Una vez que ella se marchó y me quedé sola con mi amiga, empecé a darle vueltas a la

cabeza sobre cómo podría devolverle la memoria.

Le enseñé algunas fotos nuestras de cuando éramos pequeñas y poco a poco me fue

recordando. Ella estaba muy rara. Se comportaba de una manera un tanto extraña.

Me empezó a hablar de fórmulas matemáticas, de ecuaciones y de un montón de cosas

que yo ni siquiera entendía. La pregunté lo que le estaba pasando. Cada vez le costaba

más hablar y, tanto ella como yo nos estábamos poniendo muy nerviosas.
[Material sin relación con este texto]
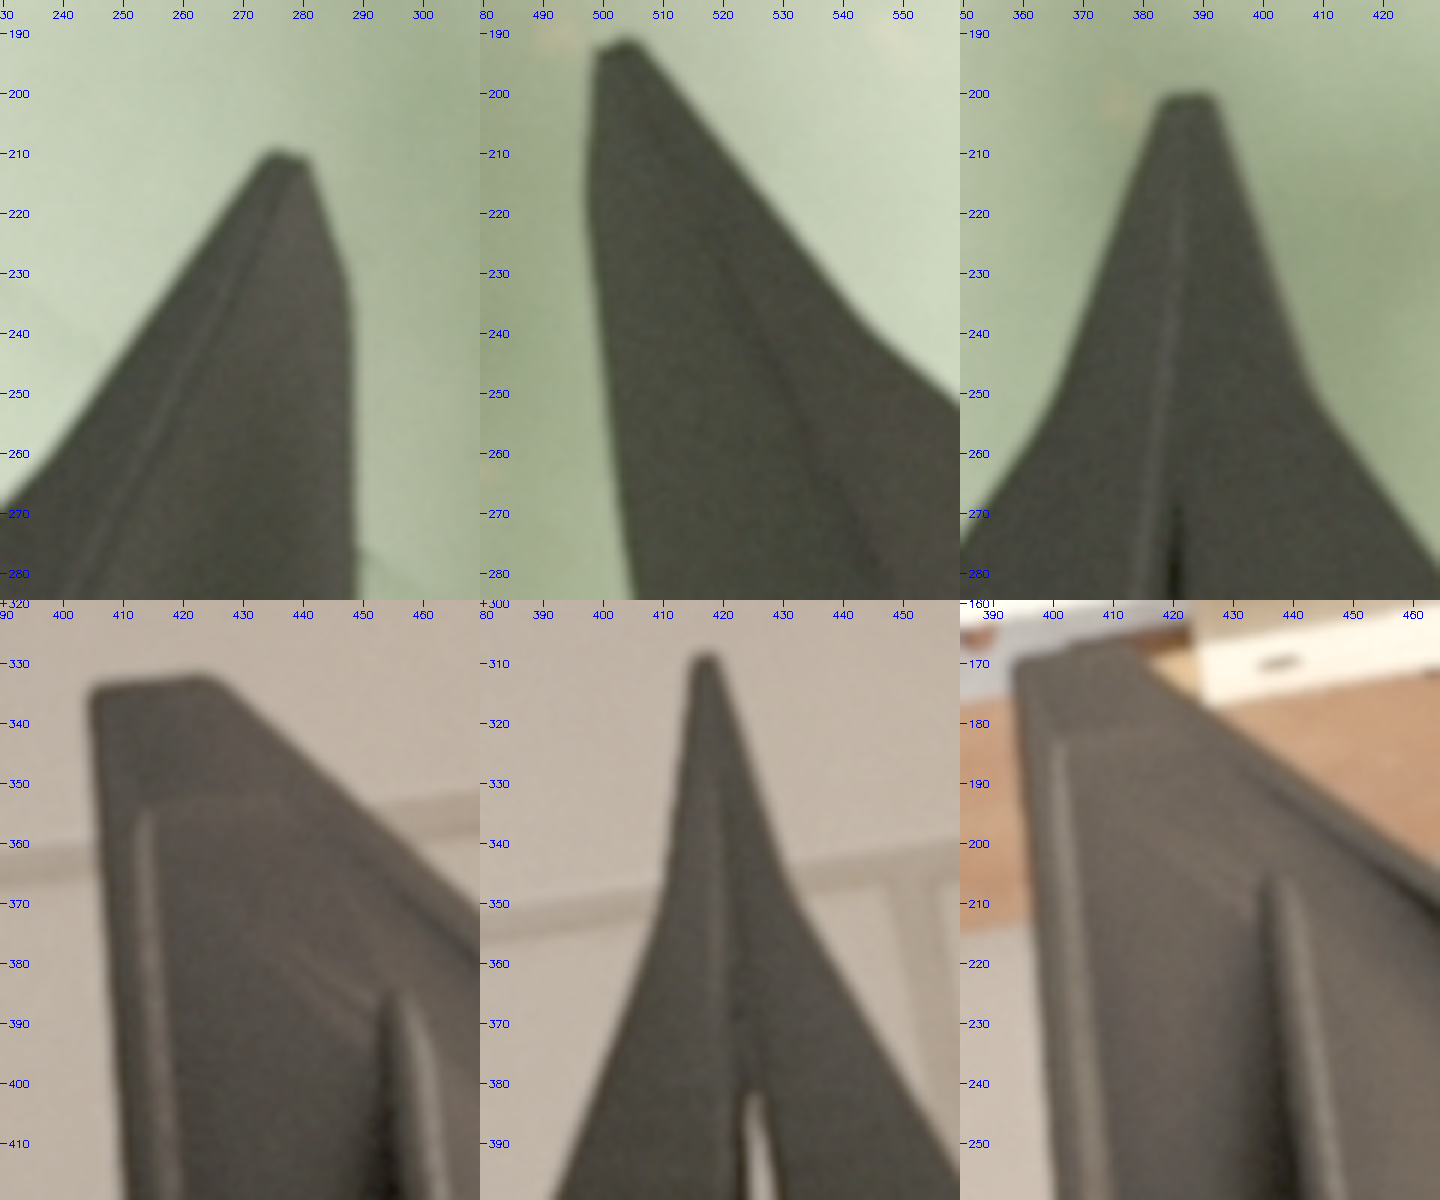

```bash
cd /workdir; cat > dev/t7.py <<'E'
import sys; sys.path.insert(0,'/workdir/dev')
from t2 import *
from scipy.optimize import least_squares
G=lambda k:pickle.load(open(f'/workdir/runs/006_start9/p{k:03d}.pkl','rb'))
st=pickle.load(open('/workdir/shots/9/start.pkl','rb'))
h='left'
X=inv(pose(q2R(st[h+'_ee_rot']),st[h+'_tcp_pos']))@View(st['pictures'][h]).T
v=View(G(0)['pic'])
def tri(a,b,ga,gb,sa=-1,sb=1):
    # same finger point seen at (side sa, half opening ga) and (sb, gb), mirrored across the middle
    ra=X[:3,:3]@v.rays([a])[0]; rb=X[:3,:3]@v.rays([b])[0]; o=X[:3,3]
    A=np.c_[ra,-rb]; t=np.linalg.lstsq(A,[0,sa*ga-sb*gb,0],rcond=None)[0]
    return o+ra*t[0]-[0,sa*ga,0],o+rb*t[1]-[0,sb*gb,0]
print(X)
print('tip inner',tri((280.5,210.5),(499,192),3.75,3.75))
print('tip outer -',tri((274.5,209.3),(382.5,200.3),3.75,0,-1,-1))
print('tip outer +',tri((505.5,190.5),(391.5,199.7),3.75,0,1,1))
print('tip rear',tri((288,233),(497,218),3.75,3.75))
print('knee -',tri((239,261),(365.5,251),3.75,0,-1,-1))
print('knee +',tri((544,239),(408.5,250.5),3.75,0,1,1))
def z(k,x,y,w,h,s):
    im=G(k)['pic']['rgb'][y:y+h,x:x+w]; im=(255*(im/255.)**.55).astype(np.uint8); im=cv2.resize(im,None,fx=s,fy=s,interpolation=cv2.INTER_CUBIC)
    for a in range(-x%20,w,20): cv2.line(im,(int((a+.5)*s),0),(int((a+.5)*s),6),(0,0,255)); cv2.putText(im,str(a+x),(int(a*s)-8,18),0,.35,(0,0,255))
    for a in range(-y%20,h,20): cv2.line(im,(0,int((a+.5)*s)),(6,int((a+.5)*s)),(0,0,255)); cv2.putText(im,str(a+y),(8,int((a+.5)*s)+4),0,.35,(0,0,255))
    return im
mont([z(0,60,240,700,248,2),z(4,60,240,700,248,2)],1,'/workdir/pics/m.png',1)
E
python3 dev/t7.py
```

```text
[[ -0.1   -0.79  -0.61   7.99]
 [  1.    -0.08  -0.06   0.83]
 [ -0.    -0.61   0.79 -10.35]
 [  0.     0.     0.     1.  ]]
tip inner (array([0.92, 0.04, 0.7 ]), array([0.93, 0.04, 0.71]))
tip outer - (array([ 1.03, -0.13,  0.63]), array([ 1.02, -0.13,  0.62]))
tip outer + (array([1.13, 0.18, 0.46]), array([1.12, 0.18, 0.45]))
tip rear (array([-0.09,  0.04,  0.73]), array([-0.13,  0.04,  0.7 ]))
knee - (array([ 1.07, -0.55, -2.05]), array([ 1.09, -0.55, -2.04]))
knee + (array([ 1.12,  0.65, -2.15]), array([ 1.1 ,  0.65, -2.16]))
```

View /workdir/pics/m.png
Avisé

rápidamente a su madre, que se encontraba en la planta de arriba. Subí a toda pastilla y

le dije lo que estaba pasando. Cuando bajamos ella ya no estaba allí. La buscamos por

toda la casa. ¡Pero no estaba!

La estuvimos buscando por toda la ciudad, y como no estaba regresamos a casa.

Al entrar en casa, oímos ruidos extraños que venían de la planta superior. Subimos

rápidamente y la encontramos en el desván delante de una pizarra llena de polvo

escribiendo fórmulas matemáticas. Entramos y la observamos. Al cabo de un rato su

madre le preguntó qué es lo que estaba haciendo.

Ella respondió que estaba intentando averiguar la fórmula para llegar al planeta Marte

que tanto le gustaba a ella. Su madre, asustada, llamó a unos científicos para que le

dijeran el sentido de lo que ella estaba escribiendo. Cuando ellos llegaron y empezaron

a mirar las fórmulas se quedaron de piedra. Todo lo que estaba escrito tenía sentido.

Mi amiga había descubierto el camino para llegar a un planeta que nadie había pisado

de momento. La NASA se puso en contacto con mi amiga y le preguntaron si podían

utilizar sus fórmulas para poder enviar una nave espacial al planeta Marte. Ella dijo que

sí, que estaba de acuerdo.

Pero a cambio, les pidió una condición que se debería cumplir. Tanto a ella como a mí,

nos deberían incluir en el viaje espacial y así ser las primeras personas en pisar Marte.

Los científicos dudaron de la propuesta. Tuvieron varias reuniones, y al final aceptaron

que las dos subiéramos en la nave espacial.

Cuando comenzamos nuestro viaje a Marte, yo le dije que estaba muy contenta por el

descubrimiento que había hecho. Antes de llegar, la dije:

-¿Qué era aquello tan importante que me tenías que decir aquel día que te caíste?

Y ella me respondió con una sonrisa de oreja a oreja:

-Lo que te iba a decir era, que “algún día te llevaría a Marte”.